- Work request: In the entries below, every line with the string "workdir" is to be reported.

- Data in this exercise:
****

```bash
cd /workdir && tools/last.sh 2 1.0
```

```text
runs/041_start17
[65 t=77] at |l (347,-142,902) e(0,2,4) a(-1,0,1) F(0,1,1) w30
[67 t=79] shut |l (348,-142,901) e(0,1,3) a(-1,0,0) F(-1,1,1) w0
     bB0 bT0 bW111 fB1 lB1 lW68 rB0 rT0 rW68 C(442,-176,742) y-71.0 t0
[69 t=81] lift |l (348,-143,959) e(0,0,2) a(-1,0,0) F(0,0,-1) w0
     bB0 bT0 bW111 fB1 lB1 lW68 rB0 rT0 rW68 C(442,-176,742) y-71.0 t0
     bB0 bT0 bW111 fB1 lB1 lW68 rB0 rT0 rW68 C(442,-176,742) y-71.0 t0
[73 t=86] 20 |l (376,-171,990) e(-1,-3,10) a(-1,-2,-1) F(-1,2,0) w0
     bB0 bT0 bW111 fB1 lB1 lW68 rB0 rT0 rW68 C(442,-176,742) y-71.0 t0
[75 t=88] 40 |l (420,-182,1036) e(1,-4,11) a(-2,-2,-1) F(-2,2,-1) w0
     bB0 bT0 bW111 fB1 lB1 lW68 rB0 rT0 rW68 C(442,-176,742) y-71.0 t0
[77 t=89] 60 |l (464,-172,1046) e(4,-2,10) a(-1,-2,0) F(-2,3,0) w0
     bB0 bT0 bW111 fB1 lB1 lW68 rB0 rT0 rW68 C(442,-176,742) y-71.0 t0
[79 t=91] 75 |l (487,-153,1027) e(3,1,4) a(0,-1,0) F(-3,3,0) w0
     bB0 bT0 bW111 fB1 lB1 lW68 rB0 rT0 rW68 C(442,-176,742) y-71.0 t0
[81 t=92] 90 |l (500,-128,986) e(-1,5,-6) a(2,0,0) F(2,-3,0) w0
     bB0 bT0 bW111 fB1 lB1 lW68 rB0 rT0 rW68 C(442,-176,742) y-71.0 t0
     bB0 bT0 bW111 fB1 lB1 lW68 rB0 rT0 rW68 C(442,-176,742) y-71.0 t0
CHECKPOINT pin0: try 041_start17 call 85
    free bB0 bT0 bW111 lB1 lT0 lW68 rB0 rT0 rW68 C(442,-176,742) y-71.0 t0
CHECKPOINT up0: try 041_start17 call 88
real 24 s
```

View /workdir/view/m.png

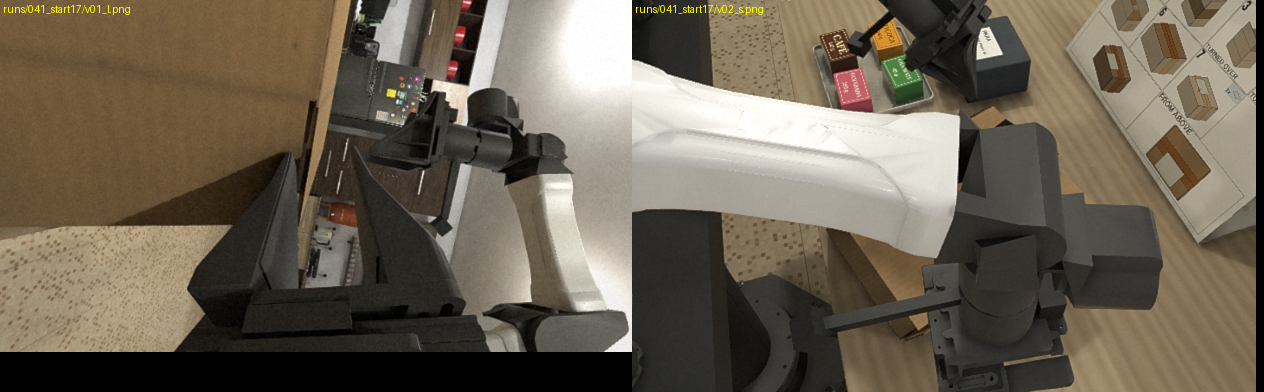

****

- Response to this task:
cd /workdir && tools/last.sh 2 1.0
View /workdir/view/m.png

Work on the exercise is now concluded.